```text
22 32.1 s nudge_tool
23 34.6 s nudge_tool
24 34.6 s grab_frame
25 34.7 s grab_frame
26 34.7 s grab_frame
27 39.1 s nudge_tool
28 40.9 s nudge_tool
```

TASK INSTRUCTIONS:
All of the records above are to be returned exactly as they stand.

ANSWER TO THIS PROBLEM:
```text
22 32.1 s nudge_tool
23 34.6 s nudge_tool
24 34.6 s grab_frame
25 34.7 s grab_frame
26 34.7 s grab_frame
27 39.1 s nudge_tool
28 40.9 s nudge_tool
```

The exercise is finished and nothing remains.